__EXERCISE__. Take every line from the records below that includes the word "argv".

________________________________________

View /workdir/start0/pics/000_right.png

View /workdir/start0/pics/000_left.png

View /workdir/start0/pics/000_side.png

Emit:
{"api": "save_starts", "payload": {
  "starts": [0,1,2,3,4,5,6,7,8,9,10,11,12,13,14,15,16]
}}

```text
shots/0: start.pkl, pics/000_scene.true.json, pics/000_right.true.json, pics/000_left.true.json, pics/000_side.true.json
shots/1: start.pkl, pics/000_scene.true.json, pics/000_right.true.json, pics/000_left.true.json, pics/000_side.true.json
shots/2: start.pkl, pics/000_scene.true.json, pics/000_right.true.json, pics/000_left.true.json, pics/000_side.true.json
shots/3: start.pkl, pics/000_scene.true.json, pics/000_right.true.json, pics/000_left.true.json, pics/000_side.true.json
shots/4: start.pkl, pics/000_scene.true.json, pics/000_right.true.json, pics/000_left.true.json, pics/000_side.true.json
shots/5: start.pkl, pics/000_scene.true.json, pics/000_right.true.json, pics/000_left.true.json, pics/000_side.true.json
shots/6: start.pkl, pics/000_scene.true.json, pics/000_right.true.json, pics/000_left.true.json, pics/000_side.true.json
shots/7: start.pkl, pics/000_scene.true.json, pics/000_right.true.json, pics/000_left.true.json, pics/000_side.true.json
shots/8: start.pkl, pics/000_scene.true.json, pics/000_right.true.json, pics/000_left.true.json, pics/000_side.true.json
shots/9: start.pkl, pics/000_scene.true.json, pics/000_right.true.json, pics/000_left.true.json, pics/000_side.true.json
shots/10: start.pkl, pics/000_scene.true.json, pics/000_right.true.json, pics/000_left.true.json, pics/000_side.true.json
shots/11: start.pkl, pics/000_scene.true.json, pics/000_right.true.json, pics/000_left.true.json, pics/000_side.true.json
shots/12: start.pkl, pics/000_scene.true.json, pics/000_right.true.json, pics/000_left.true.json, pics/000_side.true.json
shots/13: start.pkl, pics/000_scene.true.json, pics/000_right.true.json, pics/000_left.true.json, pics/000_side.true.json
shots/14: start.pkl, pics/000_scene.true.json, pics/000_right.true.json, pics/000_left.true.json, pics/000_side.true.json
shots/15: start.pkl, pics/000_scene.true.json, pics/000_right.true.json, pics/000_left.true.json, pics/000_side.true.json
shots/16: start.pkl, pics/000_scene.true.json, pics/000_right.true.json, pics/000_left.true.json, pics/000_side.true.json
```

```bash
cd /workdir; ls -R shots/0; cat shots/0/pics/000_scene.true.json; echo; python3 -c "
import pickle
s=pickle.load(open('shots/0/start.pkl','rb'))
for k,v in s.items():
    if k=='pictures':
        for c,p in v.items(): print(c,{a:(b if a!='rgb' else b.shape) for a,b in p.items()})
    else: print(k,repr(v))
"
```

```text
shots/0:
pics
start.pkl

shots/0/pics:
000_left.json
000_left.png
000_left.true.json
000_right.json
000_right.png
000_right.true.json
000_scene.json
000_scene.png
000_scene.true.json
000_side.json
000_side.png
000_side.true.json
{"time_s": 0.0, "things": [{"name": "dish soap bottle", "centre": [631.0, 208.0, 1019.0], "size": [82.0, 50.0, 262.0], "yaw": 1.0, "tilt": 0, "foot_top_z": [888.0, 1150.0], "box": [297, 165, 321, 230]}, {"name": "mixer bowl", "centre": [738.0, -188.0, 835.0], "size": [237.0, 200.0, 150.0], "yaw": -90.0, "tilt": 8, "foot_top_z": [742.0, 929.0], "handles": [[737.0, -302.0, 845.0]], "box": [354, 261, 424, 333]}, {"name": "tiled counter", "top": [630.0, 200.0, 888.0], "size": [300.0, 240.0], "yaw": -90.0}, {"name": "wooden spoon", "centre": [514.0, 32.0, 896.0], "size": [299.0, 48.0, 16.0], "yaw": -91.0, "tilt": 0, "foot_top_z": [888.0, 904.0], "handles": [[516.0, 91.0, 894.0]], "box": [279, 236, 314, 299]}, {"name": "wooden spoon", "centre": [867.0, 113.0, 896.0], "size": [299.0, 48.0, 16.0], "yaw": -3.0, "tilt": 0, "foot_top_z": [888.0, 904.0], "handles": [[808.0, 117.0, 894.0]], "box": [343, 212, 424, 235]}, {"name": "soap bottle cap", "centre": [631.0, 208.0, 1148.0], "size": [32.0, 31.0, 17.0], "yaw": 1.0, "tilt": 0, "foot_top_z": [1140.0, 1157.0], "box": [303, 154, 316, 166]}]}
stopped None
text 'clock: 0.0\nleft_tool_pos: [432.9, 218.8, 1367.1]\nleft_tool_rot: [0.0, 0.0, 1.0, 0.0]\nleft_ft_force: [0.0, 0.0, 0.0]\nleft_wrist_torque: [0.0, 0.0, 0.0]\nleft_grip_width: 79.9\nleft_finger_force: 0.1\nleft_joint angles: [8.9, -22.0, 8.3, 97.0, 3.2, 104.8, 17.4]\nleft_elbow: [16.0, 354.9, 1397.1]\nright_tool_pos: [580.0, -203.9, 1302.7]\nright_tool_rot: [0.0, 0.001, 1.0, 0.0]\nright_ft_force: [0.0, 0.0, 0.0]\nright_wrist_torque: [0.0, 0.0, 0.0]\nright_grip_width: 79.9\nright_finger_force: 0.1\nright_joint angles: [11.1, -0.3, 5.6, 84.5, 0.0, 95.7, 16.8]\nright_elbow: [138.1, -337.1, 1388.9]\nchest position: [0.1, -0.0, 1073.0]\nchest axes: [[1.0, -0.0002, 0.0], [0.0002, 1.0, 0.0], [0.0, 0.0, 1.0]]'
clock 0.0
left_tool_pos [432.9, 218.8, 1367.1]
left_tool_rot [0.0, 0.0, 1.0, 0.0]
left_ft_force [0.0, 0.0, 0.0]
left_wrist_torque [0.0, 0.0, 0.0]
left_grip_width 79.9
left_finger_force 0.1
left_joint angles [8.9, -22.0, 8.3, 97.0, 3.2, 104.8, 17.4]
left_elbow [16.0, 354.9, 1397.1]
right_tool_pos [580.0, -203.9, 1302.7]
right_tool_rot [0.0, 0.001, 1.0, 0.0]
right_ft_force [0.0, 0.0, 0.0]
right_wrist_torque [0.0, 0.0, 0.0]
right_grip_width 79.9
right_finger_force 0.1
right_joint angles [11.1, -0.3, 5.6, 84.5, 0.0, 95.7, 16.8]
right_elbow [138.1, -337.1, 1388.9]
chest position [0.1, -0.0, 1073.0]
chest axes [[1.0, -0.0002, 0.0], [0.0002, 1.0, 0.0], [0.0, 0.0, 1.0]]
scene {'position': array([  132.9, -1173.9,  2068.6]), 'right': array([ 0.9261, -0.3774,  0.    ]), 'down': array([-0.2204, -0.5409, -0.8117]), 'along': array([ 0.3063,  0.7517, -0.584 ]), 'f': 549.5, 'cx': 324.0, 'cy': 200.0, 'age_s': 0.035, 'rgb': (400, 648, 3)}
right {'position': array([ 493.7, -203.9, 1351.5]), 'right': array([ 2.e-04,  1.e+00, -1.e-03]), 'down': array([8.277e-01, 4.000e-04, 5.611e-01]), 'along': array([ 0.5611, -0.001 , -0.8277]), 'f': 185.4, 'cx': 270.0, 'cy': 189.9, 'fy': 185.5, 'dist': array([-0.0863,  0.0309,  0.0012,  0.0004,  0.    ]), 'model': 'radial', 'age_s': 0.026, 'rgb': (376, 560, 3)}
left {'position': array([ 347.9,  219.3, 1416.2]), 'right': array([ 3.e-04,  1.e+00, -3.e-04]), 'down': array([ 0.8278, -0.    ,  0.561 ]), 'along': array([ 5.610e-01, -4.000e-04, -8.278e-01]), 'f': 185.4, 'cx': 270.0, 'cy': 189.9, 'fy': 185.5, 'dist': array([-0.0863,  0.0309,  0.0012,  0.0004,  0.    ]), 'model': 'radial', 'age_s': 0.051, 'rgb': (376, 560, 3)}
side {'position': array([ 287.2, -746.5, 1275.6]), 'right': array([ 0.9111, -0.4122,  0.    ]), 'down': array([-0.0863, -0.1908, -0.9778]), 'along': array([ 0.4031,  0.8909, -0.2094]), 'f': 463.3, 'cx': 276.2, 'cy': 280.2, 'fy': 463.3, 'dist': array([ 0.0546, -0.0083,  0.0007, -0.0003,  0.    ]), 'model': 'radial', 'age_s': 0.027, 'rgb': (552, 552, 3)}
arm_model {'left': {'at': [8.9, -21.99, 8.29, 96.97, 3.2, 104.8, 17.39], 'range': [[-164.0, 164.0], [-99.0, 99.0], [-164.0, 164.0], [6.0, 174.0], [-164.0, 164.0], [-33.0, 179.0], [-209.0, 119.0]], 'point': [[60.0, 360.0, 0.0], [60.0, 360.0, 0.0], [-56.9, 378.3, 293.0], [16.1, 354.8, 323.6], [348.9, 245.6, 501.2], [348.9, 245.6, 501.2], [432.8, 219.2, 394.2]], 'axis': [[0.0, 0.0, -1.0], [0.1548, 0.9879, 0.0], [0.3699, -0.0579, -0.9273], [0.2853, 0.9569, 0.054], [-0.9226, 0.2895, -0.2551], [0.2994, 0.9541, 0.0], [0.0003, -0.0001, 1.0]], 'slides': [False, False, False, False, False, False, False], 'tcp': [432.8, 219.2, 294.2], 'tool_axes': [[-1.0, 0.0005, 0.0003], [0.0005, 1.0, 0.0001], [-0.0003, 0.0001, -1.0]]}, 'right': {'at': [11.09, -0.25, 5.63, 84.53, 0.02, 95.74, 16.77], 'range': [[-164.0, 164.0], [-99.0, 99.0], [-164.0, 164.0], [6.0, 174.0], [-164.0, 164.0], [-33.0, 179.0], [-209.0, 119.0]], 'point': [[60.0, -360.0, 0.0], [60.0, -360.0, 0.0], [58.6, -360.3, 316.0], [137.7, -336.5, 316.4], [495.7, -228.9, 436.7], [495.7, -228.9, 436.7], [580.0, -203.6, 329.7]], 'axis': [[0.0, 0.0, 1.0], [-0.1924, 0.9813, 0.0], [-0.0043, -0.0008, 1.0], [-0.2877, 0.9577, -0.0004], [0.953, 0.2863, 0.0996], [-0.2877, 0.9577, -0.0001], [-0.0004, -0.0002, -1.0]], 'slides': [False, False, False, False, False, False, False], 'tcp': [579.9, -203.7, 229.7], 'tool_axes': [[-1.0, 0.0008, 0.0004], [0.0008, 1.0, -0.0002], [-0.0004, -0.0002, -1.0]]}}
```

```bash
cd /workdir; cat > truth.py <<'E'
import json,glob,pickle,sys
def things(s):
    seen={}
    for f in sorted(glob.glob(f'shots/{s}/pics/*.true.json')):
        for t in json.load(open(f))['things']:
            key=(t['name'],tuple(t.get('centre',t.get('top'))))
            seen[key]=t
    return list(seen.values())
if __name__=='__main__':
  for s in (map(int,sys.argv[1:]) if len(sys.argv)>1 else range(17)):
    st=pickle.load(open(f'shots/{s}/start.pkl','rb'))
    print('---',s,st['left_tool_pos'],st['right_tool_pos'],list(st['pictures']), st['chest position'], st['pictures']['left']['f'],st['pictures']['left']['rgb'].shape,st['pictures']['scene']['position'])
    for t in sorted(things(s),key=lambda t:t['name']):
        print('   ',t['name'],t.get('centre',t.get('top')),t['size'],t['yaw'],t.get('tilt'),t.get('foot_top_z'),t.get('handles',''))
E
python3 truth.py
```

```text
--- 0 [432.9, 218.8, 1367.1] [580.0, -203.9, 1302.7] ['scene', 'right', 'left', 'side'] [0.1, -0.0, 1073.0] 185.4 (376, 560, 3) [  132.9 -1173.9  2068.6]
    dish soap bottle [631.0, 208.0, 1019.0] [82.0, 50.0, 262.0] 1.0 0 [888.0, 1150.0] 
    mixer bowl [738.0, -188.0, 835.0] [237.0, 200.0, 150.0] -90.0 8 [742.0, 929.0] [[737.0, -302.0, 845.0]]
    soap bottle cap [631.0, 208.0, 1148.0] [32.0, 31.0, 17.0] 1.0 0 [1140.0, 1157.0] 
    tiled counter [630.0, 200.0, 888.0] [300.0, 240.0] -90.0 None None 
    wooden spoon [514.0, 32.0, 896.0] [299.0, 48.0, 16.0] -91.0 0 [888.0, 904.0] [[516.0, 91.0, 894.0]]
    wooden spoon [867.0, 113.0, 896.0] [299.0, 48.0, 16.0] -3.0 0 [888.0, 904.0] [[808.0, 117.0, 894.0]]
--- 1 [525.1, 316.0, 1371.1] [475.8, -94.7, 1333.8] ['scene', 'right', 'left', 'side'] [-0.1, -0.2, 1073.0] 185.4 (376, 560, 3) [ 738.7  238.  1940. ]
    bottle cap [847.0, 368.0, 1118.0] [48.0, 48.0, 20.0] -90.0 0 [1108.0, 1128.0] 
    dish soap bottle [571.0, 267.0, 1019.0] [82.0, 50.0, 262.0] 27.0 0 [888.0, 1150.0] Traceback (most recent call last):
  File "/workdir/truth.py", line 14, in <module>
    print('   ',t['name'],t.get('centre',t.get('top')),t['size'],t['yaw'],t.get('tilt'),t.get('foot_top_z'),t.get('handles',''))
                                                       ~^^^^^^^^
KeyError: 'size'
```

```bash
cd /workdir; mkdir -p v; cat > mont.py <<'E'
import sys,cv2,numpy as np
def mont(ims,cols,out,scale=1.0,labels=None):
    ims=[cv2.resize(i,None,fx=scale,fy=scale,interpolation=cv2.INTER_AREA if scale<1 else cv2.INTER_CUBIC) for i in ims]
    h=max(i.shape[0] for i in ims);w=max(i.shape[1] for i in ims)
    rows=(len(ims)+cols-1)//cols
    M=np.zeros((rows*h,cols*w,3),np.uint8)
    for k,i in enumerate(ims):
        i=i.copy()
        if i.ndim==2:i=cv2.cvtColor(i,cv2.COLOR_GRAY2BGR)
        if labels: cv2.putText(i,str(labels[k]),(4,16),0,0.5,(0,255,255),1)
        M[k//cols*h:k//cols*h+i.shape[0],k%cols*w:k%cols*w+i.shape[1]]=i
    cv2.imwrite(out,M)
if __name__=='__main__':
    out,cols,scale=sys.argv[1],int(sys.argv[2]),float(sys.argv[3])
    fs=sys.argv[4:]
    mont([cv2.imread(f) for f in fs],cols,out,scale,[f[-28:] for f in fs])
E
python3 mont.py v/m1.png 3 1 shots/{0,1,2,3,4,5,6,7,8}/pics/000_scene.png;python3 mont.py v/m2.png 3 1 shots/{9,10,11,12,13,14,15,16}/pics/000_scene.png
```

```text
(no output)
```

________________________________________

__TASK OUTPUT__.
  for s in (map(int,sys.argv[1:]) if len(sys.argv)>1 else range(17)):
    out,cols,scale=sys.argv[1],int(sys.argv[2]),float(sys.argv[3])
    fs=sys.argv[4:]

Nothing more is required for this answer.